The first: last week, Bruce Matson, former General Counsel of LeClair Ryan, reportedly (subscription required) admitted embezzling $2.5 million dollars from a client trust account.
The second situation relates to a client — a relatively small firm located on the West coast. In this instance my client discovered that an employee has misappropriated more than $300,000 over a period of several years. The now former-employee was also unfortunately a gambling addict. Consequently, virtually none of the funds are recoverable and a criminal prosecution is providing little relief.

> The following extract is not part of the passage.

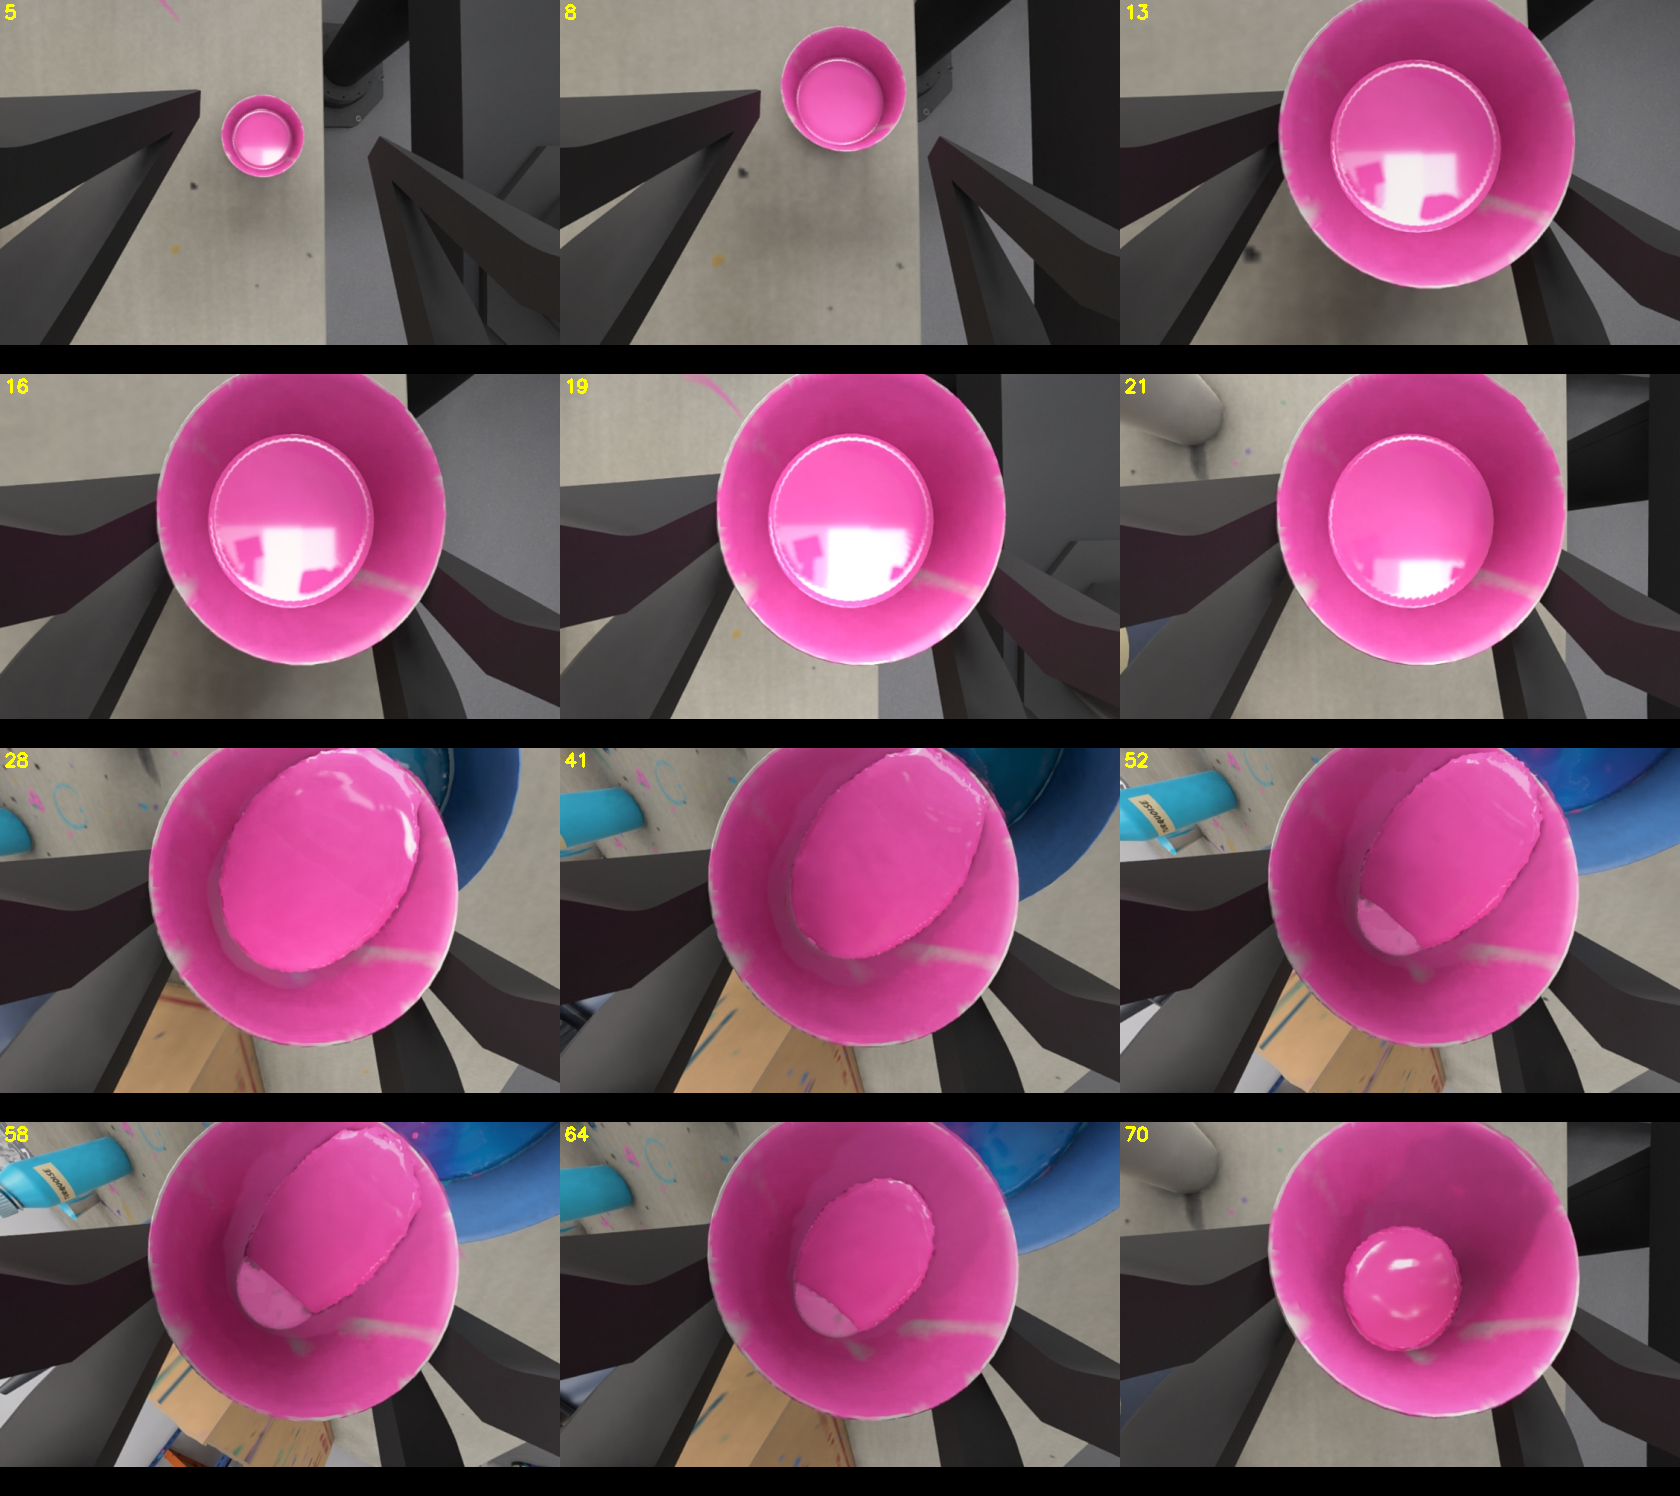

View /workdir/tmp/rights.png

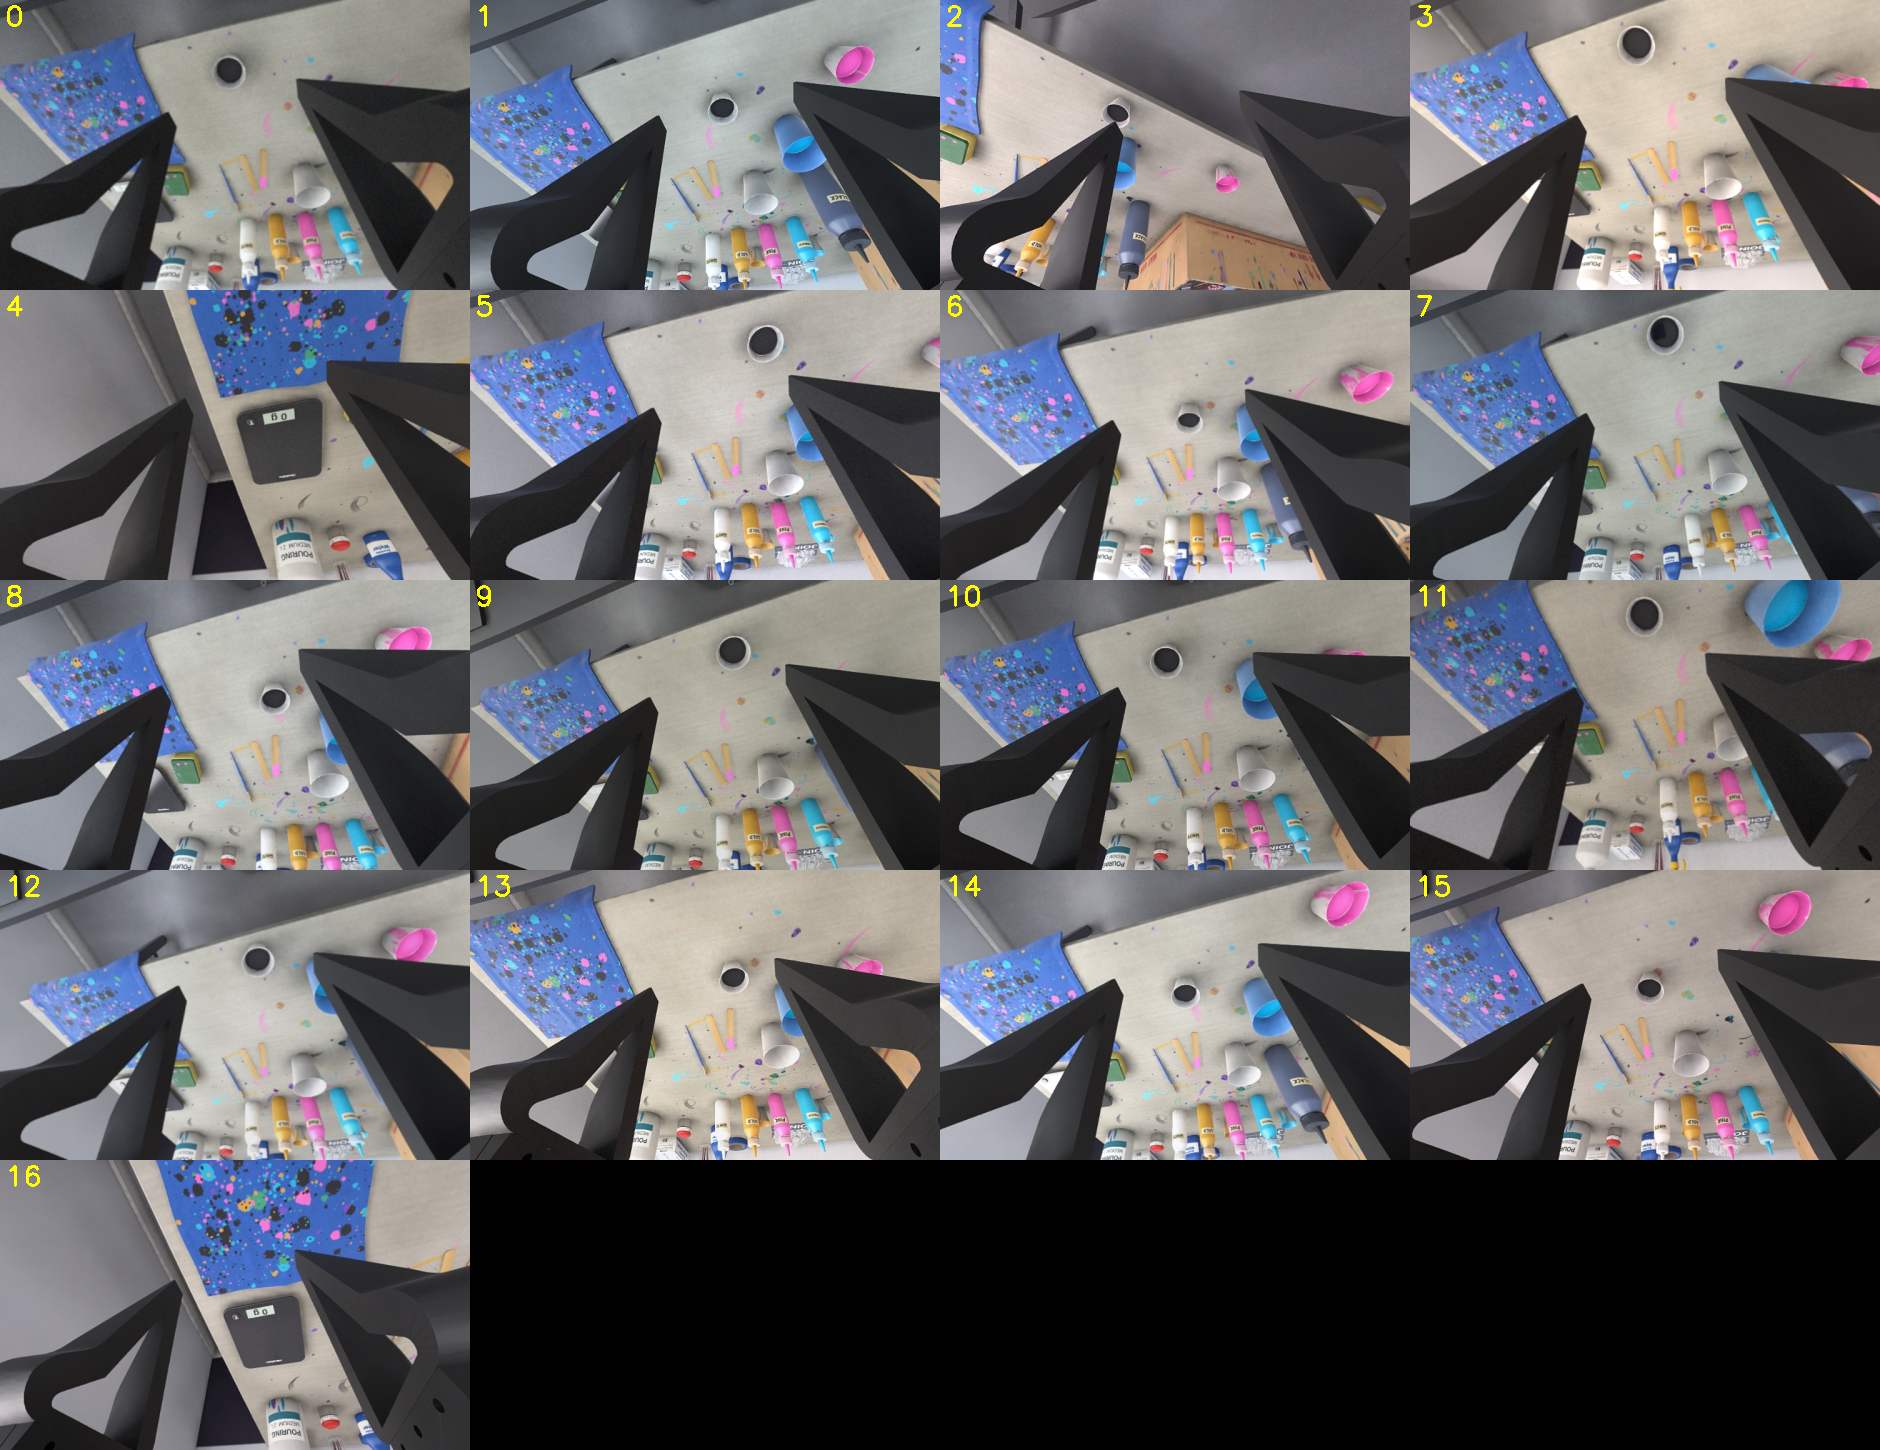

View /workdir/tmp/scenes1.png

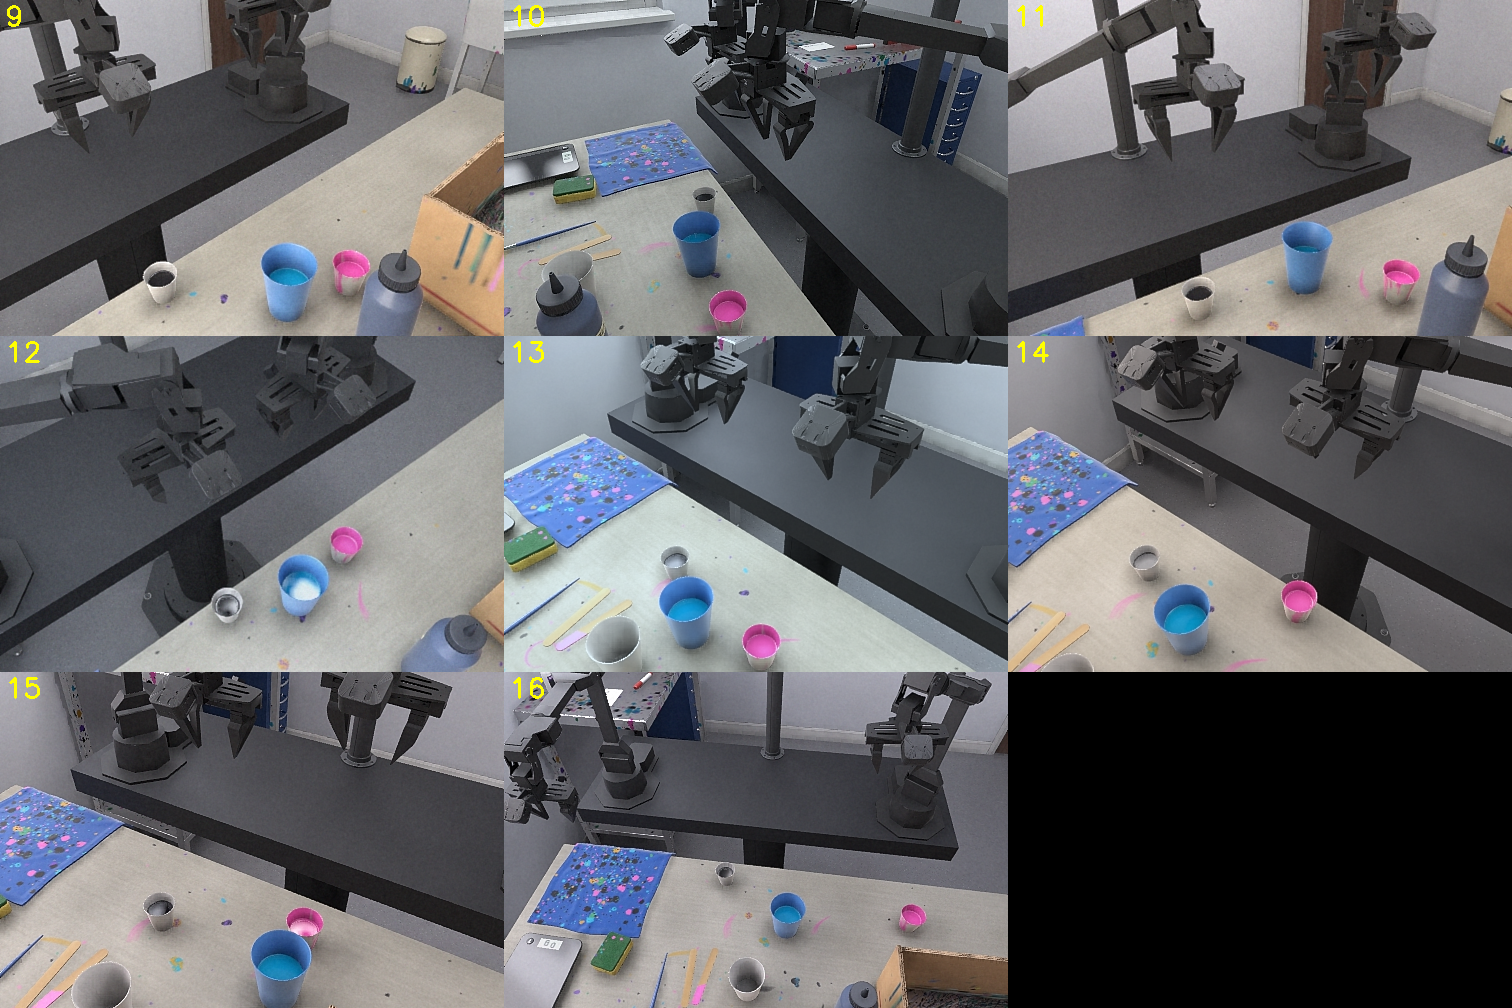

I am shocked at the number of times I’ve seen this happen inside a law firm. No firm is immune, and there is no set pattern. The size of the firm doesn’t matter. The villain might be a partner or a staff member. And it may be theft from a client trust fund or an operating account.
But in virtually any situation the abuse of trust could have been prevented.
Most lawyers (therefore, most law firm management teams) have not been trained to design basic internal control processes that safeguard firm resources. As a result, many law firms provide numerous opportunities for financial abuse.
None of us enjoy considering the possibility that colleagues might actually steal from the firm. But while leadership strives to inspire trust, an awareness of some of the typical methods used to embezzle funds can result in firms establishing processes that serve to prevent a brand of theft that might occur.
A short and incomplete list of ways in which funds are misappropriated include:
- “Shadow” vendors are established, complete with a company name and address, in order to receive payments that wind up in the hands of the individual committing the fraud. This is a common approach; the payments (checks or electronic transfers) typically start small and increase in frequency and amount over time.
- False expense reports are submitted for reimbursement. Again, these tend to grow as the thief is successful. In some cases, the firm is the direct victim in others the fraudulent charges are passed through to clients who unwittingly absorb the loss.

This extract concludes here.